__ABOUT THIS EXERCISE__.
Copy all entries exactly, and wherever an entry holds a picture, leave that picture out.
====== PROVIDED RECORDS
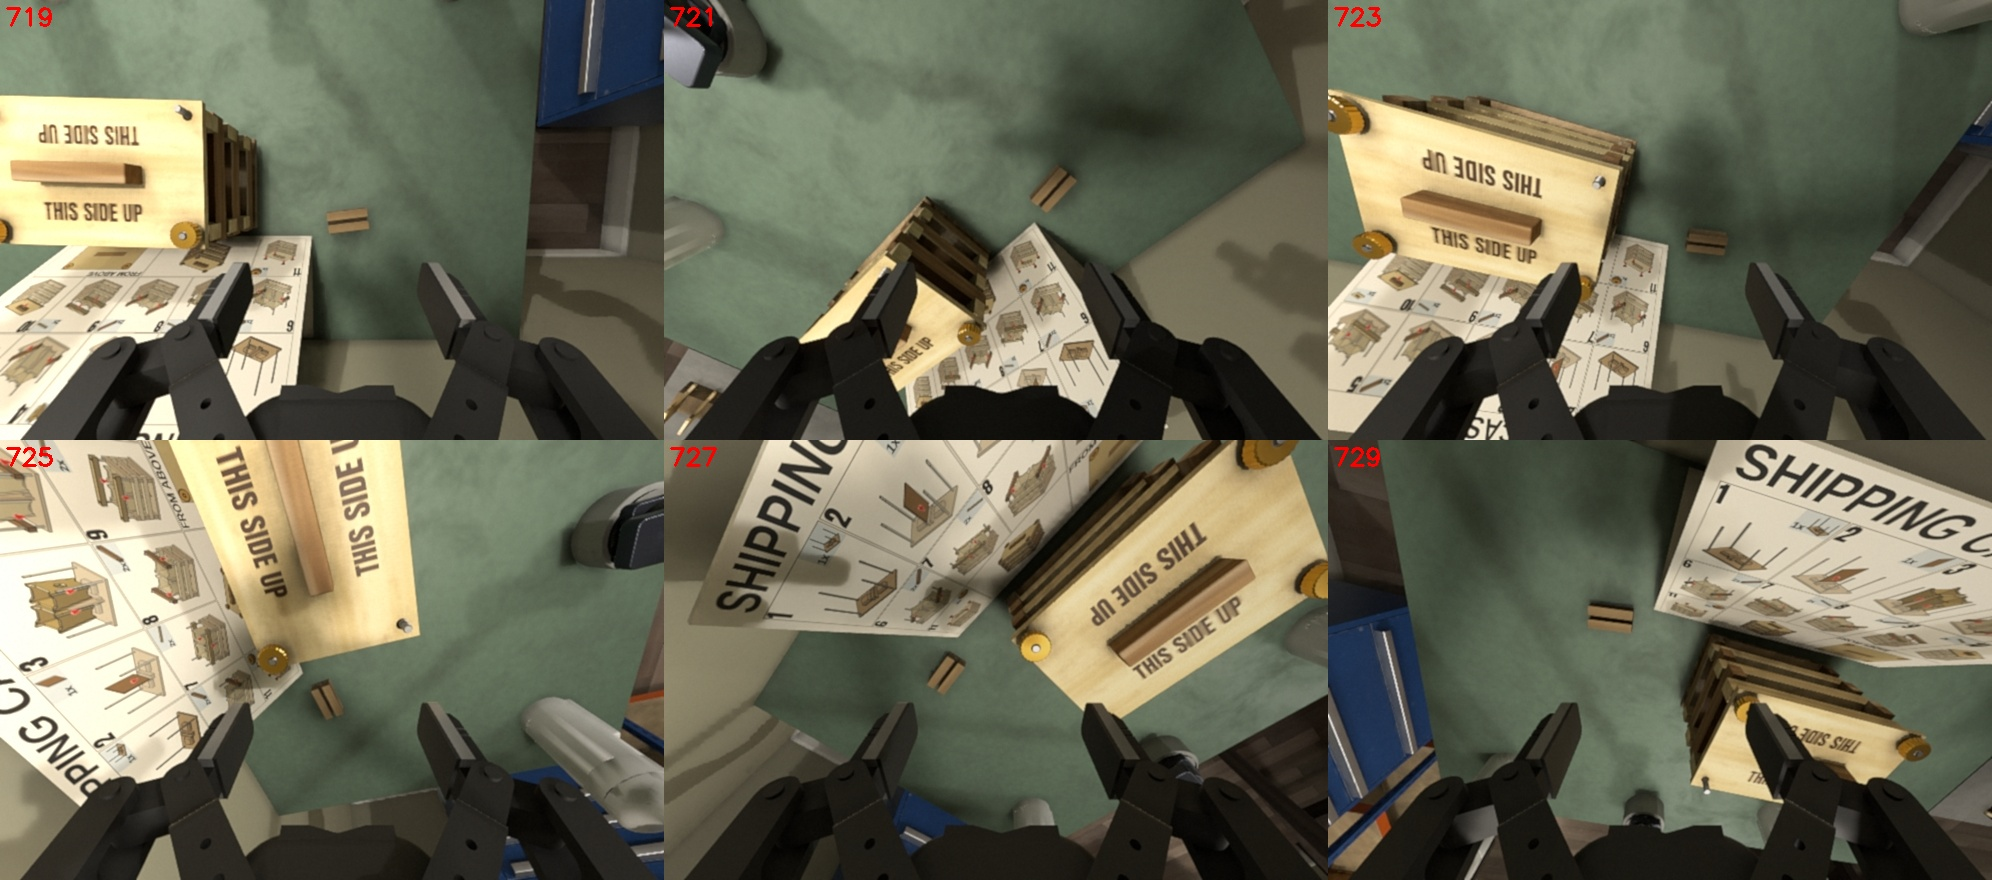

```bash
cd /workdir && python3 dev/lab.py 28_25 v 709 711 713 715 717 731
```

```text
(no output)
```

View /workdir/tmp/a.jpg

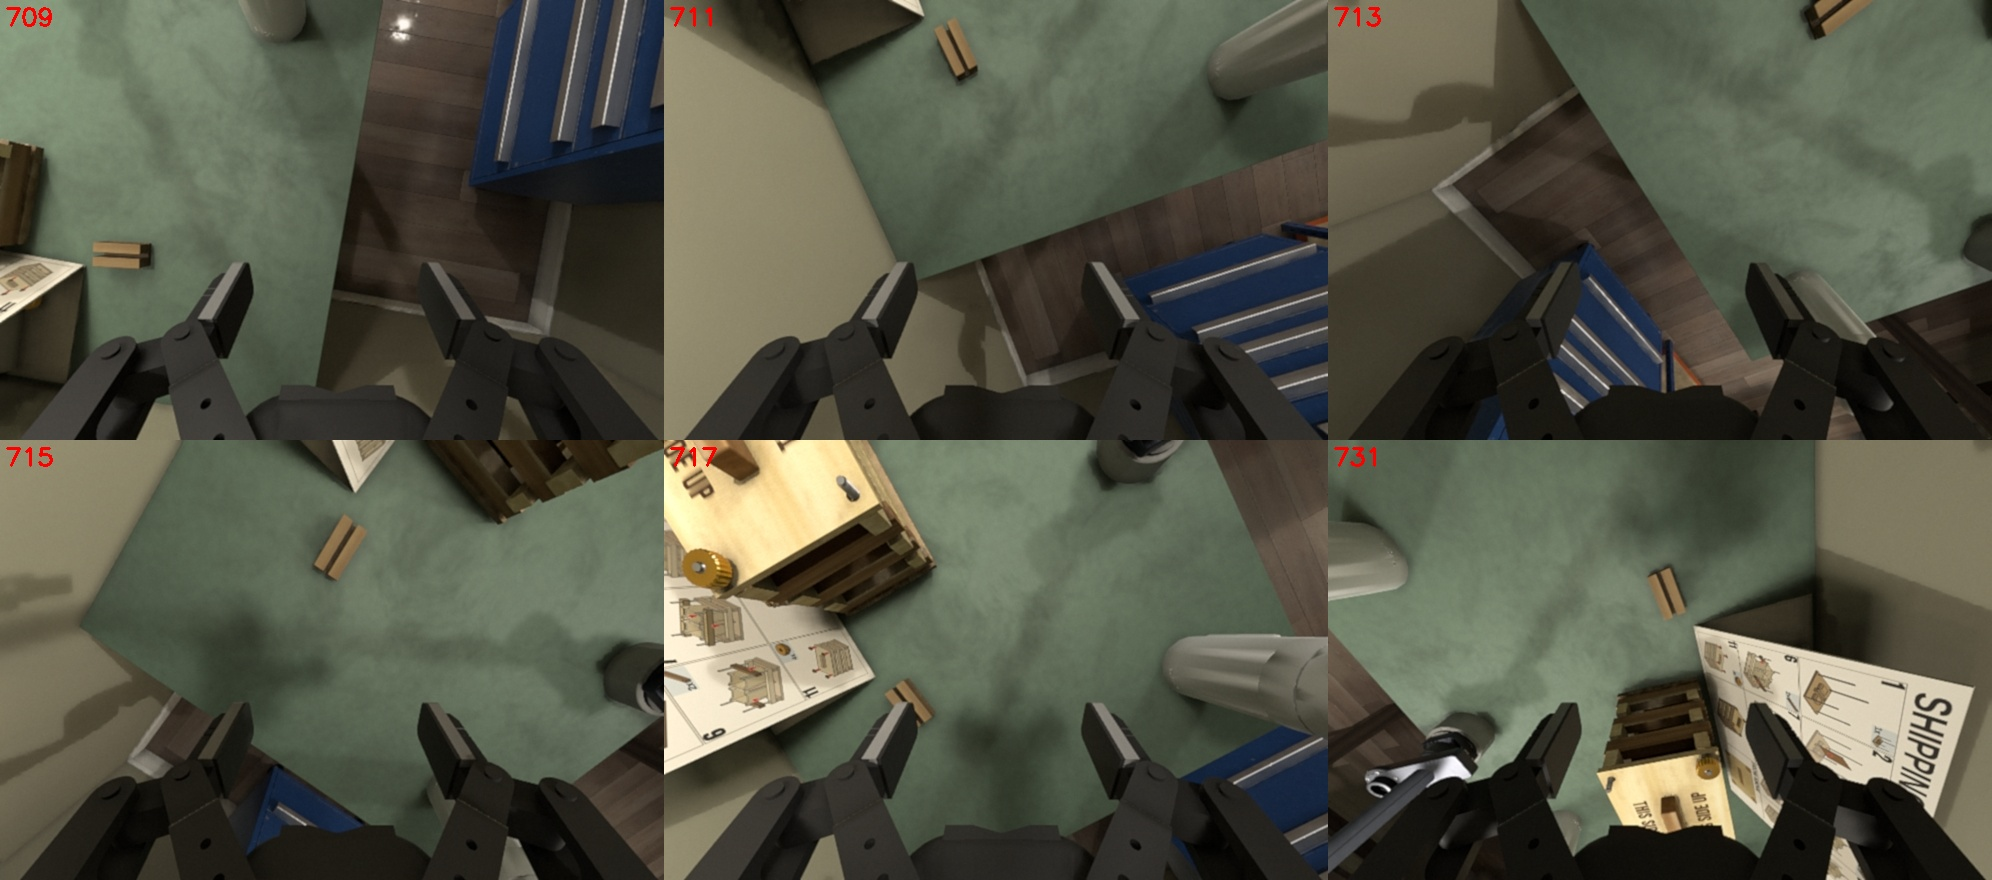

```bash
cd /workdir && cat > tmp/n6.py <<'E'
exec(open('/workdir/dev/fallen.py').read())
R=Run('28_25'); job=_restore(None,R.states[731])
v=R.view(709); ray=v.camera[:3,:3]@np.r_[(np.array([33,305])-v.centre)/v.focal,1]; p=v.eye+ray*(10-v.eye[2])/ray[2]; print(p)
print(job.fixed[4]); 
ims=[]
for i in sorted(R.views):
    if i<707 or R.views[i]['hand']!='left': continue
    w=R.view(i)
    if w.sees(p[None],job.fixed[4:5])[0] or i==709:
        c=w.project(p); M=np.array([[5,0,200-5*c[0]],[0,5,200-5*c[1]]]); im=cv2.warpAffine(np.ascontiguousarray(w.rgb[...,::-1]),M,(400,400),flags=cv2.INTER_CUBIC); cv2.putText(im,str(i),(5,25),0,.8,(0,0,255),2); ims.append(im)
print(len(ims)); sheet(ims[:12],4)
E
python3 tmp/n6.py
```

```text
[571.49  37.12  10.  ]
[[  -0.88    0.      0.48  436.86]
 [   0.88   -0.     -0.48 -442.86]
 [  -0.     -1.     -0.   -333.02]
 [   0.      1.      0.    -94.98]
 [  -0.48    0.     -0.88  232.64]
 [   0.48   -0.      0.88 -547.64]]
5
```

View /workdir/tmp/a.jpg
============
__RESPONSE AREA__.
```bash
cd /workdir && python3 dev/lab.py 28_25 v 709 711 713 715 717 731
```

```text
(no output)
```

View /workdir/tmp/a.jpg


```bash
cd /workdir && cat > tmp/n6.py <<'E'
exec(open('/workdir/dev/fallen.py').read())
R=Run('28_25'); job=_restore(None,R.states[731])
v=R.view(709); ray=v.camera[:3,:3]@np.r_[(np.array([33,305])-v.centre)/v.focal,1]; p=v.eye+ray*(10-v.eye[2])/ray[2]; print(p)
print(job.fixed[4]); 
ims=[]
for i in sorted(R.views):
    if i<707 or R.views[i]['hand']!='left': continue
    w=R.view(i)
    if w.sees(p[None],job.fixed[4:5])[0] or i==709:
        c=w.project(p); M=np.array([[5,0,200-5*c[0]],[0,5,200-5*c[1]]]); im=cv2.warpAffine(np.ascontiguousarray(w.rgb[...,::-1]),M,(400,400),flags=cv2.INTER_CUBIC); cv2.putText(im,str(i),(5,25),0,.8,(0,0,255),2); ims.append(im)
print(len(ims)); sheet(ims[:12],4)
E
python3 tmp/n6.py
```

```text
[571.49  37.12  10.  ]
[[  -0.88    0.      0.48  436.86]
 [   0.88   -0.     -0.48 -442.86]
 [  -0.     -1.     -0.   -333.02]
 [   0.      1.      0.    -94.98]
 [  -0.48    0.     -0.88  232.64]
 [   0.48   -0.      0.88 -547.64]]
5
```

View /workdir/tmp/a.jpg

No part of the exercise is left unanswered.